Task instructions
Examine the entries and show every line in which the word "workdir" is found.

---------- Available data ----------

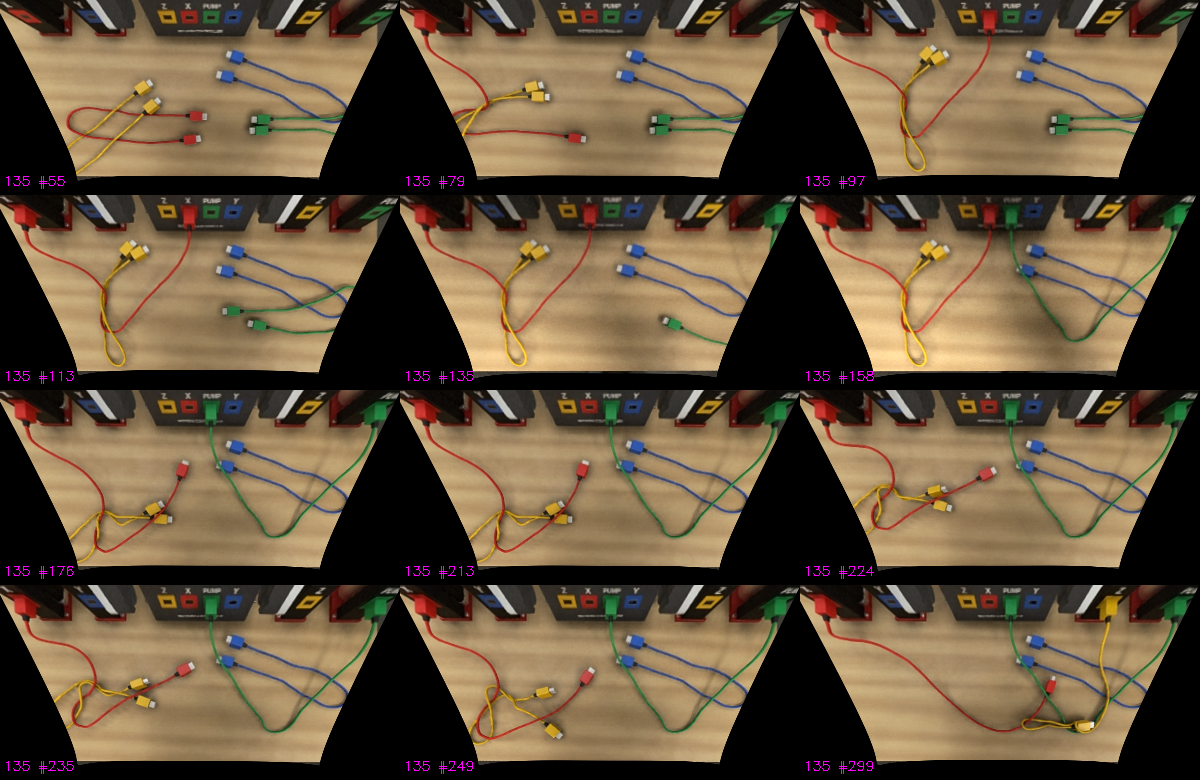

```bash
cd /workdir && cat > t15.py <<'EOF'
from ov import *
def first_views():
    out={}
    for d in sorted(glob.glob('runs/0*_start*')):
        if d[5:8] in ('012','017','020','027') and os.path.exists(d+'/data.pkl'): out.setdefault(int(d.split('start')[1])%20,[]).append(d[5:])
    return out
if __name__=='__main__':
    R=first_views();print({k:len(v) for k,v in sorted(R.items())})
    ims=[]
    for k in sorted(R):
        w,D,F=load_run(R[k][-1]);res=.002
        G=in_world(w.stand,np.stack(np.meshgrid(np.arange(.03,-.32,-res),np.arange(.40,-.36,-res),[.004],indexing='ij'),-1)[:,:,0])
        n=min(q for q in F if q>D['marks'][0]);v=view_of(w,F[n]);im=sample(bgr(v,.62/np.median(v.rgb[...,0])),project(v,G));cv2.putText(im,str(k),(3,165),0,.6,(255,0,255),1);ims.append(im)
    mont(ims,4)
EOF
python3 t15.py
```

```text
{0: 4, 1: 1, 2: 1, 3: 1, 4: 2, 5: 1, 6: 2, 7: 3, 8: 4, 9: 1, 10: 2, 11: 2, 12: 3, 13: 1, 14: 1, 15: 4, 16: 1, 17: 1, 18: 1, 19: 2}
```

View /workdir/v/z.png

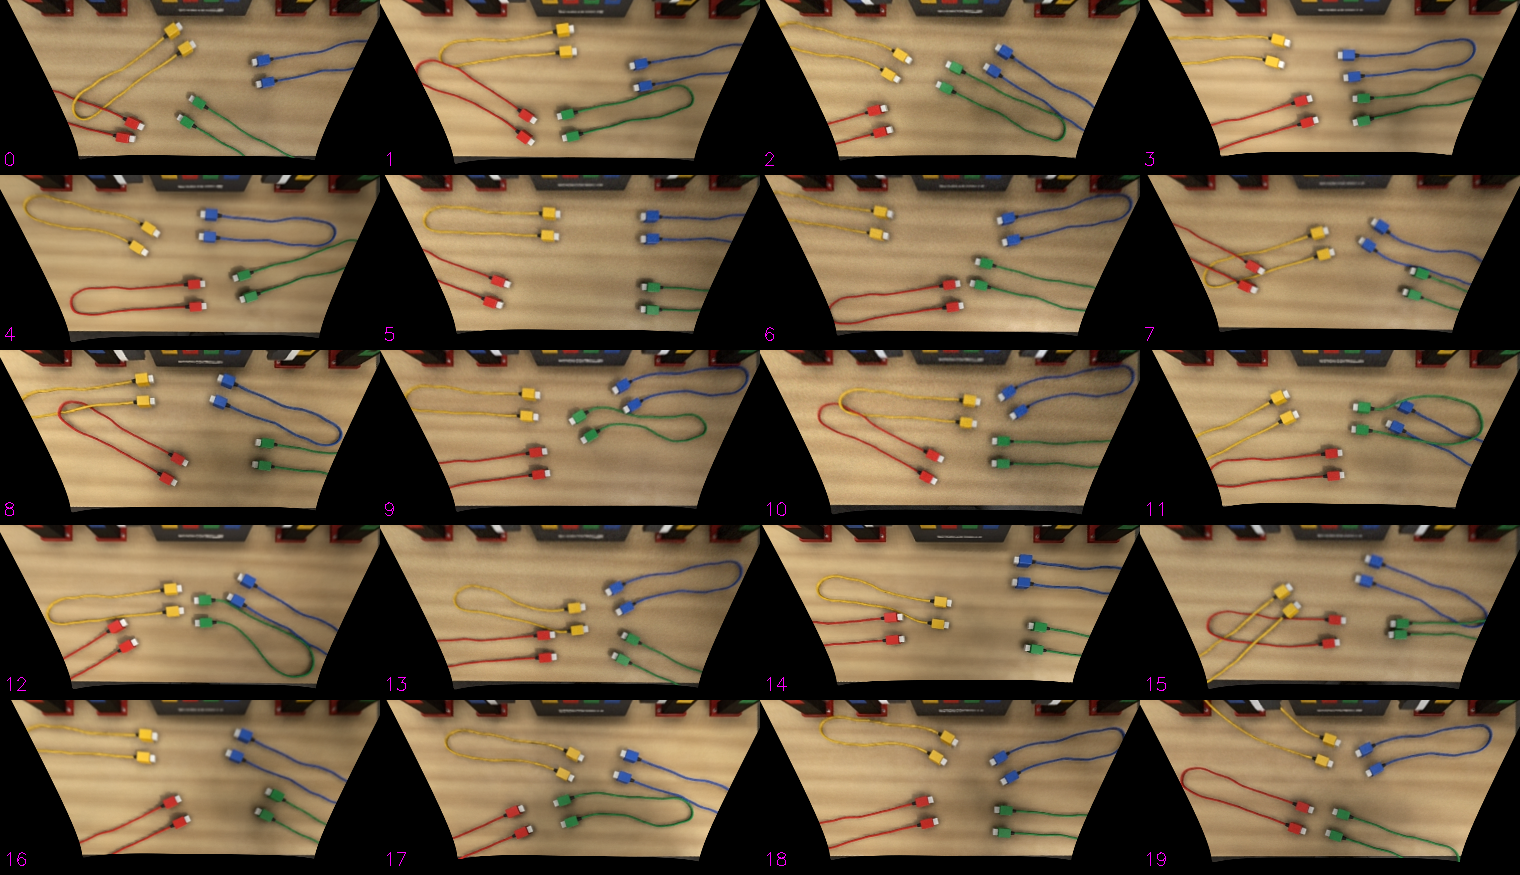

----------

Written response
cd /workdir && cat > t15.py <<'EOF'
View /workdir/v/z.png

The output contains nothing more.